Roll On Friday 15 January 16 09:34

Delays... moving the goals posts... a bright career at Irwin Mitchell clearly awaits all those involved.

Anonymous 15 January 16 16:16

Not surprising - whilst at UoL in Birmingham, the first year Employment Elective exam on the LPC contained 5 multiple choice questions which had already been included in the study material so an easy 5 marks - until they spotted their mistake!

Anonymous 15 January 16 17:13

The tutors at Bloomsbury look weird - the men are hobbit like and the women are just ugbugs

Anonymous 15 January 16 22:15

Not surprising - whilst at UoL in Birmingham, the first year Employment Elective exam on the LPC contained 5 multiple choice questions which had already been included in the study material so an easy 5 marks - until they spotted their mistake!

This happened when I took Employment Elective - at the College of Law, York (2010). I'm deeply concerned if the same mistake was still happening when CoL converted to UoL!
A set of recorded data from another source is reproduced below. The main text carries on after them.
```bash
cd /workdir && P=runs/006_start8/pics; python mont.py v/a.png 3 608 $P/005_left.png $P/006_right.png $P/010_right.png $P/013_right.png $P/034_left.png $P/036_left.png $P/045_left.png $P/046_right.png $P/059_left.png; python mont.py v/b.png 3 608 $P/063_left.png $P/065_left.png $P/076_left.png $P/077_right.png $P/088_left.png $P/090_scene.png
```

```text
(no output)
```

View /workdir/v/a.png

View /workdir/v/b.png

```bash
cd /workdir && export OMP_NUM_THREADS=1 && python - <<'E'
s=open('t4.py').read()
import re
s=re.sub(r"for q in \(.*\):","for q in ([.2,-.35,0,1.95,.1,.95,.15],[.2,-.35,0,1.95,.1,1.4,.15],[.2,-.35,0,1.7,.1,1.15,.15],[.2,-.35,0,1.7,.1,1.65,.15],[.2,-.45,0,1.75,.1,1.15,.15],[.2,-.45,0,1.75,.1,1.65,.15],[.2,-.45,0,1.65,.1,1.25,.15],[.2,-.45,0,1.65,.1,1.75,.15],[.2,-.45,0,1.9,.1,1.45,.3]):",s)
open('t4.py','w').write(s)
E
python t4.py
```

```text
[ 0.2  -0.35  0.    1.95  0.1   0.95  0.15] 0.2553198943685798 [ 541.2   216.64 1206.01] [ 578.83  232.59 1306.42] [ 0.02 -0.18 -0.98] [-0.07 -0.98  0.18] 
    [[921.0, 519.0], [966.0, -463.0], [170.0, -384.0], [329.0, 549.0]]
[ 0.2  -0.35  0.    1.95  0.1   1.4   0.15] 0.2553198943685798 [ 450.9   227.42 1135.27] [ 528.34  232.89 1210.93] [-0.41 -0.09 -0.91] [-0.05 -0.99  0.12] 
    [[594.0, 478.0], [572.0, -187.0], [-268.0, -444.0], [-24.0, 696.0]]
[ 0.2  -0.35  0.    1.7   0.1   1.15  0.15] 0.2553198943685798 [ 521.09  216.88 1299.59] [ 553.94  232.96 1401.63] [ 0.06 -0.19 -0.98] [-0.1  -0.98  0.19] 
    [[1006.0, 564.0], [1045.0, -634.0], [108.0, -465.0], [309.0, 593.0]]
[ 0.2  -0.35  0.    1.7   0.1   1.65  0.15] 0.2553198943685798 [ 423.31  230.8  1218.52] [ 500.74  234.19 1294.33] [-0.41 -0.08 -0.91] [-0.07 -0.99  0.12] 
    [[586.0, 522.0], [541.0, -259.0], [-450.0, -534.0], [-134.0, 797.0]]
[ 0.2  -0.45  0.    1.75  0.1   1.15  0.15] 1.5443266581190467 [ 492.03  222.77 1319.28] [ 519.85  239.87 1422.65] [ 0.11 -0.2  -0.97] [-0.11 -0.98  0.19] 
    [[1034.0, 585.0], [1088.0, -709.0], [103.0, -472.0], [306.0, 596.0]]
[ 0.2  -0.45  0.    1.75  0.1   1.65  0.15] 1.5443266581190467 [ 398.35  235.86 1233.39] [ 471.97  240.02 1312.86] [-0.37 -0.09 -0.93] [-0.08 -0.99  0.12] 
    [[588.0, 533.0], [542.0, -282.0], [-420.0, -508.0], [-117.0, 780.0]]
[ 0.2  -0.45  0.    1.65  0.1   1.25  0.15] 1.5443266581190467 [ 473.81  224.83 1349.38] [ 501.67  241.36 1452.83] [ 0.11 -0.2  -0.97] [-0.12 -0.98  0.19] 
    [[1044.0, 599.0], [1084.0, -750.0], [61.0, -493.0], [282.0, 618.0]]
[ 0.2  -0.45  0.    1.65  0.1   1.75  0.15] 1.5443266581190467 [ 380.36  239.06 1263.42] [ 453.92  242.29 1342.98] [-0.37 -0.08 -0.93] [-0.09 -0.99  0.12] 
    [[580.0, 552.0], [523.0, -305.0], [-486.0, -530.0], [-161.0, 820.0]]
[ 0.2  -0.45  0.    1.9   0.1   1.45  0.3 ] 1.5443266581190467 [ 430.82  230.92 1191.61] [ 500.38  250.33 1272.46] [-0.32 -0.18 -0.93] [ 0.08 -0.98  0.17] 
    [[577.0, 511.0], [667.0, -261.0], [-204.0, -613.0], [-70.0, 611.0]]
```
Anonymous 16 January 16 08:39

I'm studying the LPC at Guildford. What a mistake that was. The 24 hour PLR assessment was a disaster where there were errors on the paper which were corrected by email three hours in. We then couldn't access the databases needed to answer the questions which suggests that the system hadn't been tested and then 20 minutes in to the business exam we had to stop to write
Our own erratum!

Roll On Friday 18 January 16 22:21

There were errors on the Business exam a few years ago when I did it. I wonder how long it will take for them to impose a level of quality control?

Anonymous 08 March 16 01:06

They have now made two new errors on the Advocacy exam. The first assessment of the new term. They also informed everyone of the first drafting mistake many hours before informing us of the second, which means there is now a version 3 of the Advocacy paper. About a third of the papers have been bungled enough for all students to receive a free resit. By contrast there was not one 'procedural defect' in both my undergraduate degree, or my conversion course. I'm actually doing quite well, but it feels like we are paying a substantial amount of money to be guinea pigs for a new course. It's especially galling if the exams consistently have mistakes in them. I paid for an education in Legal Practice, rather than an in depth explanation of how UoLs new exams work, and ass-covering offers to take my exams at a later date because 'attention to detail' doesn't apply to them.